Spica’s distance places it where the light of the turbulent events leading to our Revolutionary War would now be located. In other words, if someone on a planet around Spica would have a powerful enough telescope to see details on Earth, they would see exactly what was happening in the 1750s, and not just in this country. They would be seeing that right now, this second, but they would be unable to change anything or get a message back to us about exactly what happened.

You can extrapolate that whole scenario to any distance in space and to any other galaxy you would want to choose. If you went to the Andromeda Galaxy, our sister galaxy located about 2.5 million light years away between the constellations of Cassiopeia and Pegasus, you would see exactly what happened on Earth 2.5 million years ago, and you would be seeing that right now, this very second. That illustrates an important principle and starts to give you a better sense of the fourth dimensional space-time continuum that we really live in instead of the very limited three-dimensional world that we appear to live in.

Venus will stay low in our western evening sky, setting just 1.5 hours after sunset for most of the summer. It is only 10 degrees high, or one fist held at arm’s length, by the time it is easily visible half an hour after sunset. Watch for a very close conjunction of just over one degree apart of Venus and Regulus in Leo 45 minutes after sunset on the evening of July 22. Watch a slender waxing crescent moon drift past Venus and then Regulus during the evenings of July 10th through the 12th.

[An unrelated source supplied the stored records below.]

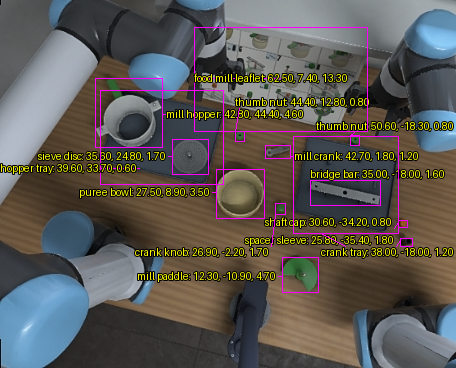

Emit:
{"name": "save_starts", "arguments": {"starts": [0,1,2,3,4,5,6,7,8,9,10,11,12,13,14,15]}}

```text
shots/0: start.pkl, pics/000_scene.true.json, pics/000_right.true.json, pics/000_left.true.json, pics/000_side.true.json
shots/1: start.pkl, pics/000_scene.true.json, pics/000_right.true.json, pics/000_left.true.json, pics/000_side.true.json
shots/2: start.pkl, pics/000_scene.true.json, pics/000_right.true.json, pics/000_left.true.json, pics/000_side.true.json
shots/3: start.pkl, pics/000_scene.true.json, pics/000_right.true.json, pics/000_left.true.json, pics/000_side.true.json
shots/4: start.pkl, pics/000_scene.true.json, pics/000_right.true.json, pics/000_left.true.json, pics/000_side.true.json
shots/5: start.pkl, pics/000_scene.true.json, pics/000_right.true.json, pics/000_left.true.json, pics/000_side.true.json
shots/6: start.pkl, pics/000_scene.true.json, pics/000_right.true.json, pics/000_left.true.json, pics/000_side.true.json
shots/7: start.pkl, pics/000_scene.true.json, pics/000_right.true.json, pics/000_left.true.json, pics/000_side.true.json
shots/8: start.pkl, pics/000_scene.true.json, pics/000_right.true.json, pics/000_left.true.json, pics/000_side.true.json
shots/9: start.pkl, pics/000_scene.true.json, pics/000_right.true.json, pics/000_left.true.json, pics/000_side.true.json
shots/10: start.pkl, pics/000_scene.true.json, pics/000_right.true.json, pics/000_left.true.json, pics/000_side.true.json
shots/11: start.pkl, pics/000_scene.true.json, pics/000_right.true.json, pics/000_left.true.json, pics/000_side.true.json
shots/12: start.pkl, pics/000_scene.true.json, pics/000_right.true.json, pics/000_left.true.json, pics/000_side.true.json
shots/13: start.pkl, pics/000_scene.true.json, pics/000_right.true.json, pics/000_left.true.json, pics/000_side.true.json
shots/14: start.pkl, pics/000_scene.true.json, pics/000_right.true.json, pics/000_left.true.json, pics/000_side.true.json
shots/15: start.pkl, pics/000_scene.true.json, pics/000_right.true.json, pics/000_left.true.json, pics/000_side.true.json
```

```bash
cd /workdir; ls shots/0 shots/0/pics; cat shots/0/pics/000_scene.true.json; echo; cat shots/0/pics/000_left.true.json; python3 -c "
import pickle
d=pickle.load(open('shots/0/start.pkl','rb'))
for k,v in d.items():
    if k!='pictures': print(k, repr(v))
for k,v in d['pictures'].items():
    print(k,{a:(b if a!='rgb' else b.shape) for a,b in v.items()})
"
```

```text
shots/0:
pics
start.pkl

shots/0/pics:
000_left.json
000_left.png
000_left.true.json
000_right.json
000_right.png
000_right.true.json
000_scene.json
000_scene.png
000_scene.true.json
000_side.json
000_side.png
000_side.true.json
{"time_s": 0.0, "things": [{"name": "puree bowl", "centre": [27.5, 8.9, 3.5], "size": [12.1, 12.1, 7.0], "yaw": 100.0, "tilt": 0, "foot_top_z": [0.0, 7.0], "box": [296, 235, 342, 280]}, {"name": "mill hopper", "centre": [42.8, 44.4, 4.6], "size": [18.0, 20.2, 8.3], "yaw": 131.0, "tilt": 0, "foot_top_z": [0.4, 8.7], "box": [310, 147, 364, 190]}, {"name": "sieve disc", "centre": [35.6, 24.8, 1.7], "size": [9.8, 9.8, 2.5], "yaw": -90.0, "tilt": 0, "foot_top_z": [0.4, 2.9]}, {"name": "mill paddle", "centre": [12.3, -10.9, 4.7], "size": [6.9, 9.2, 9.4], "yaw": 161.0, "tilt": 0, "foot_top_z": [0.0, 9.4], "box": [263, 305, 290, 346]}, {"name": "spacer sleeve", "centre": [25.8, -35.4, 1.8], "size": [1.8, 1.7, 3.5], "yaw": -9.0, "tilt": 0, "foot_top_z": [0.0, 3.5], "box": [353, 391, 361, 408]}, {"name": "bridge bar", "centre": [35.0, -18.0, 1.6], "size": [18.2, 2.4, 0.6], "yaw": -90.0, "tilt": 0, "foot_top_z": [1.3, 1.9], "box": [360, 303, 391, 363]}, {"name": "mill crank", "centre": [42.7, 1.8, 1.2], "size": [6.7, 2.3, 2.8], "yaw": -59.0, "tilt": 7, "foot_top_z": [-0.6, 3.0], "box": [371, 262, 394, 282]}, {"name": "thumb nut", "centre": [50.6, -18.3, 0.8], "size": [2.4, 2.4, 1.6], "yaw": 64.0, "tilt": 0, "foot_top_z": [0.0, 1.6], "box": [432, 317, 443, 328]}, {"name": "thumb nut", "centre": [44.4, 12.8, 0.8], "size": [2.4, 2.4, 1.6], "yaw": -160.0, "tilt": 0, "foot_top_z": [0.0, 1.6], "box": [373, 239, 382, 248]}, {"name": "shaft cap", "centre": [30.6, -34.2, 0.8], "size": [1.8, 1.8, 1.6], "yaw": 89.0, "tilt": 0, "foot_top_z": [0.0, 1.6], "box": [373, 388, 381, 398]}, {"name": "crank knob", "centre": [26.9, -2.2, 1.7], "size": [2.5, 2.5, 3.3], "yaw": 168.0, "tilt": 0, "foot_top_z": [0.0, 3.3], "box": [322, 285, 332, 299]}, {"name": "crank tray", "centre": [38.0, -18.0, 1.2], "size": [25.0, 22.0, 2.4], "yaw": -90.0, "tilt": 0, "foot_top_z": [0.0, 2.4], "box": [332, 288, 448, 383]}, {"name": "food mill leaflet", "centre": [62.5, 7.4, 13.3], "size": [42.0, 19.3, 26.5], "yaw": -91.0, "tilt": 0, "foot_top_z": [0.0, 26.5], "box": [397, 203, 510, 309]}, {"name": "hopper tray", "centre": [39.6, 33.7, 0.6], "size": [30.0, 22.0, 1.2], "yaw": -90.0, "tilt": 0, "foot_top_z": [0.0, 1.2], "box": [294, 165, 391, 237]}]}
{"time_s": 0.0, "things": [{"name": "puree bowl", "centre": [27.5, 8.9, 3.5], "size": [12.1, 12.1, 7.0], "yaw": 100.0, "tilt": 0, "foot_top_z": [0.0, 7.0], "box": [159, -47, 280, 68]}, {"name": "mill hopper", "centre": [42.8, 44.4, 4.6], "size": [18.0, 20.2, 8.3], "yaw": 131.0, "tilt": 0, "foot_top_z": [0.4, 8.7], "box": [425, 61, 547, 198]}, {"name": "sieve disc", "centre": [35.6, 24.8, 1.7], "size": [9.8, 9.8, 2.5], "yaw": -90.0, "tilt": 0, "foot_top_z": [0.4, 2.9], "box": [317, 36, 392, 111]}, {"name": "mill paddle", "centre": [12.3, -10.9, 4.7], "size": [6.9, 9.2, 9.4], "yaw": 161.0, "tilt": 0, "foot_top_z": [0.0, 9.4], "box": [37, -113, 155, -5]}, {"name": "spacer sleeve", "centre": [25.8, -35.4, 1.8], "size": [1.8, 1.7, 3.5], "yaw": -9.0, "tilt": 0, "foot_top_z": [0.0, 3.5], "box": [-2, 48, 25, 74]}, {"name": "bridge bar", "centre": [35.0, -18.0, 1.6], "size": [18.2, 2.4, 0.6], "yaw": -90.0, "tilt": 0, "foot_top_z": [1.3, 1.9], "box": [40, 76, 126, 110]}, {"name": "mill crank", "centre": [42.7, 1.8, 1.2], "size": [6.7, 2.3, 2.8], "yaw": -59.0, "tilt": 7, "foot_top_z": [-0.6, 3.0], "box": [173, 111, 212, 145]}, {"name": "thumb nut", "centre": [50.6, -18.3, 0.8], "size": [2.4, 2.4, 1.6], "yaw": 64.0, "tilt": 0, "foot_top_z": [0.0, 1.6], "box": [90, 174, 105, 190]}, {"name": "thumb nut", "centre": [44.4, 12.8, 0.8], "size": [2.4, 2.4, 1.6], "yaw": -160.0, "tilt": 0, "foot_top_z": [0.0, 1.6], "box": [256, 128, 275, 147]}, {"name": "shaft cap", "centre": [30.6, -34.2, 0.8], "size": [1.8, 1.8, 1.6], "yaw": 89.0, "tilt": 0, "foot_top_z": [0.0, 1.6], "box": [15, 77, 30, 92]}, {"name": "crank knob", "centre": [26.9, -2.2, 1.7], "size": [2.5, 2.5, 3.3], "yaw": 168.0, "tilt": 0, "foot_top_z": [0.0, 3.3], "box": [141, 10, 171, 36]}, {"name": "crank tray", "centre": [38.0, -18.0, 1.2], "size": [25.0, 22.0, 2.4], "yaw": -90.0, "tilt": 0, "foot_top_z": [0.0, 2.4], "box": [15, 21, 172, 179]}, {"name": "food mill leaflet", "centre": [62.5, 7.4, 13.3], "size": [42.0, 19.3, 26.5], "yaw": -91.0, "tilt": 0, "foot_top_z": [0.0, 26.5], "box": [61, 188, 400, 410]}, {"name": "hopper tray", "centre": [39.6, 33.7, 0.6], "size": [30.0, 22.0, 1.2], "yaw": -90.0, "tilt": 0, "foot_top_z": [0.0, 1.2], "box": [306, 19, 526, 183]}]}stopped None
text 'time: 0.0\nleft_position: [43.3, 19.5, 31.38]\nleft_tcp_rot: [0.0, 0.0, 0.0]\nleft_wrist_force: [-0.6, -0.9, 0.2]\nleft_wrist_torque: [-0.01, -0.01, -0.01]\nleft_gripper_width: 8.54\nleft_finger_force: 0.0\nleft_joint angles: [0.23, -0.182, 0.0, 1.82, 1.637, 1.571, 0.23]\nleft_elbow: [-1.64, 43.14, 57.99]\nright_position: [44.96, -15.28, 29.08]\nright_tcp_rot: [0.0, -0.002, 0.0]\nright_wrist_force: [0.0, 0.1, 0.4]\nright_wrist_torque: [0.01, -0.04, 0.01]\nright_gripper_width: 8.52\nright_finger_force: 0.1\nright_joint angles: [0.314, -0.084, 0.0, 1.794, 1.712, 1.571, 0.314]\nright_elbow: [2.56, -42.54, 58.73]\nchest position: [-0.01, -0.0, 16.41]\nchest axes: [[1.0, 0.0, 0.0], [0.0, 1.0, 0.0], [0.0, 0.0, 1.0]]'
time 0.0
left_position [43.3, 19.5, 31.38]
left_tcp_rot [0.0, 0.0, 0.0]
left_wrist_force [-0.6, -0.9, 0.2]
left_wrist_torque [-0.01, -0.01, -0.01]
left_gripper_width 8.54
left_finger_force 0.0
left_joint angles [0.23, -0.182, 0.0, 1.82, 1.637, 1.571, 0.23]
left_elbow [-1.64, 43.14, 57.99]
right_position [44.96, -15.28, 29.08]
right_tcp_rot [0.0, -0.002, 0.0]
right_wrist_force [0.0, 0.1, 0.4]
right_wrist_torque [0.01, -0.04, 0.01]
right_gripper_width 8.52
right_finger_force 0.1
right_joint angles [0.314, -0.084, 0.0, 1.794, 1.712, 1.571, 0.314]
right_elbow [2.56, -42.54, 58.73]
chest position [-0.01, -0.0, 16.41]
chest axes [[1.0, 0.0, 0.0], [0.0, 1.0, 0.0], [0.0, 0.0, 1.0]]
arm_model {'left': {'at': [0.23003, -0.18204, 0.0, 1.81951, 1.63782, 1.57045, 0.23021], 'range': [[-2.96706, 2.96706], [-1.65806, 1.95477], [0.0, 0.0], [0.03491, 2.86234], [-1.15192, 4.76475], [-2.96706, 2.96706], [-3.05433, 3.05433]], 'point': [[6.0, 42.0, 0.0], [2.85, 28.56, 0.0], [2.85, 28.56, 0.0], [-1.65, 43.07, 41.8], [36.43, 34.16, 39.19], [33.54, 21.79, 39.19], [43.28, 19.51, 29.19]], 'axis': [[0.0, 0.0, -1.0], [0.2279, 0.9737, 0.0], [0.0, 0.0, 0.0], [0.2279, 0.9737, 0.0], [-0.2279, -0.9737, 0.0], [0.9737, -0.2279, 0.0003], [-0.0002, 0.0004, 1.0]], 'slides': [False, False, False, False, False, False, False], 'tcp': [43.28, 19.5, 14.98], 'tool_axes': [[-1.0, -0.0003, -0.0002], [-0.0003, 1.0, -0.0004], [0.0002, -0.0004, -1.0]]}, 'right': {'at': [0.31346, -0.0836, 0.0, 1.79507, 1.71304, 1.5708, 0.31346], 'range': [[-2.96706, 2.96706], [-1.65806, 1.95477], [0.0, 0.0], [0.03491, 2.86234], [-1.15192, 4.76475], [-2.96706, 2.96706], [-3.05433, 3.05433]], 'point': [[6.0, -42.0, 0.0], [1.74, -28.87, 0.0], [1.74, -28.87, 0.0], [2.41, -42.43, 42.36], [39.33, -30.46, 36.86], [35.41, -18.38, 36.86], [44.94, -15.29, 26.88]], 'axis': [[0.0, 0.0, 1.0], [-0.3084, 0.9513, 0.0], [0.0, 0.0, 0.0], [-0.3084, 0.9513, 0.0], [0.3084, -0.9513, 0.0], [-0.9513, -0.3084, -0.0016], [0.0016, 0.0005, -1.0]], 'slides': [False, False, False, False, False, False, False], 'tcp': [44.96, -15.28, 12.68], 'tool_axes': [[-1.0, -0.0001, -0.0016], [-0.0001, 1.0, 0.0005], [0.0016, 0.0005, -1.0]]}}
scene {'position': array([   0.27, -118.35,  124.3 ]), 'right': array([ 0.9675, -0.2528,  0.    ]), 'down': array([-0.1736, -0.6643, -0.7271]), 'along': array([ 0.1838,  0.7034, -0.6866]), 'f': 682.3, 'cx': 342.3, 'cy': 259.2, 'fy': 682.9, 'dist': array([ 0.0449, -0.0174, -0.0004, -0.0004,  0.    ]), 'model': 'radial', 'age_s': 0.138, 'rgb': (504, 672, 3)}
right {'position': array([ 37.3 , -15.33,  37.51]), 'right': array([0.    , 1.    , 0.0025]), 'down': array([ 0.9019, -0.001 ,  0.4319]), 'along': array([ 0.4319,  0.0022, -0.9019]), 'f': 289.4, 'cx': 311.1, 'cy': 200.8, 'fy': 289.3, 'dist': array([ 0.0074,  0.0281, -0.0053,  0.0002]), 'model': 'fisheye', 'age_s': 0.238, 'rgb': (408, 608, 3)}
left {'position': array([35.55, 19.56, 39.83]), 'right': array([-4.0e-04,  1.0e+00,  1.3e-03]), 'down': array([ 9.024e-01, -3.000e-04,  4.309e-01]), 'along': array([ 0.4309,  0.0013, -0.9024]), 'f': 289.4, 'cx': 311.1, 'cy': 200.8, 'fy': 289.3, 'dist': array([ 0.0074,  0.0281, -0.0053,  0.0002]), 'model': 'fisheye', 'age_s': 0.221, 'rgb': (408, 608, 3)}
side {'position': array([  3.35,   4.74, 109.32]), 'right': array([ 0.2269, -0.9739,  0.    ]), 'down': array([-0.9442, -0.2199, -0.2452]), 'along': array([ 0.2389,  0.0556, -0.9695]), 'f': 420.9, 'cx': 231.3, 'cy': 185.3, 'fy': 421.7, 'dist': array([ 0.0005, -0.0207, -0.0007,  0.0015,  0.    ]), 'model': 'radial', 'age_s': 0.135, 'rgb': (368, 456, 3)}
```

The Delta Aquarid meteor shower will peak during the morning hours of July 29. You could only expect about 20 meteors per hour, and some of those will be washed out by the moon, which will be last quarter, meaning that it will rise around midnight. This shower is better in the southern hemisphere, just like the May 4 Eta Aquarid shower, caused by Halley’s Comet. The Delta Aquarids are probably caused by Comet 96 p/Machholz, which was just discovered in 1986. Last year at this time, both the comet and the meteor shower it created were visible in the sky at the same time.


July 4. On this day in 1054, Chinese astronomers along with native Americans at Chaco Canyon observed the supernova in Taurus that is now M1, or the Crab Nebula.

July 5. Earth is at aphelion, or farthest from the sun today at 94,509,959 miles, or 1.7 percent more than its average distance and 3.3 percent farther than its perihelion distance in January. Look for a waning crescent moon near Aldebaran in Taurus a half-hour before sunrise.

July 6. On this day in 1687, Isaac Newton published his Principia book.

July 8. New moon at 3:14 a.m.

July 15. First-quarter moon at 11:18 p.m.

July 16. On this day in 1994, the first of 21 fragments of Comet Shoemaker-Levy 9 impacted Jupiter. I was lucky enough to witness five impacts first hand over the next six days.

July 22. Mars and Jupiter will be less than one degree apart 45 minutes before sunrise low in the east-northeastern sky in Gemini. Mercury will be visible below this pair. Bring binoculars. At dusk on that day, Venus and Regulus will be just over one degree apart. Full moon is at 2:16 p.m., also called the Hay or Thunder Moon.

July 29. Last-quarter moon is at 1:43 p.m. The Delta Aquarid meteor shower peaks this morning.

Bernie Reim of Wells is co-director of the Astronomical Society of Northern New England.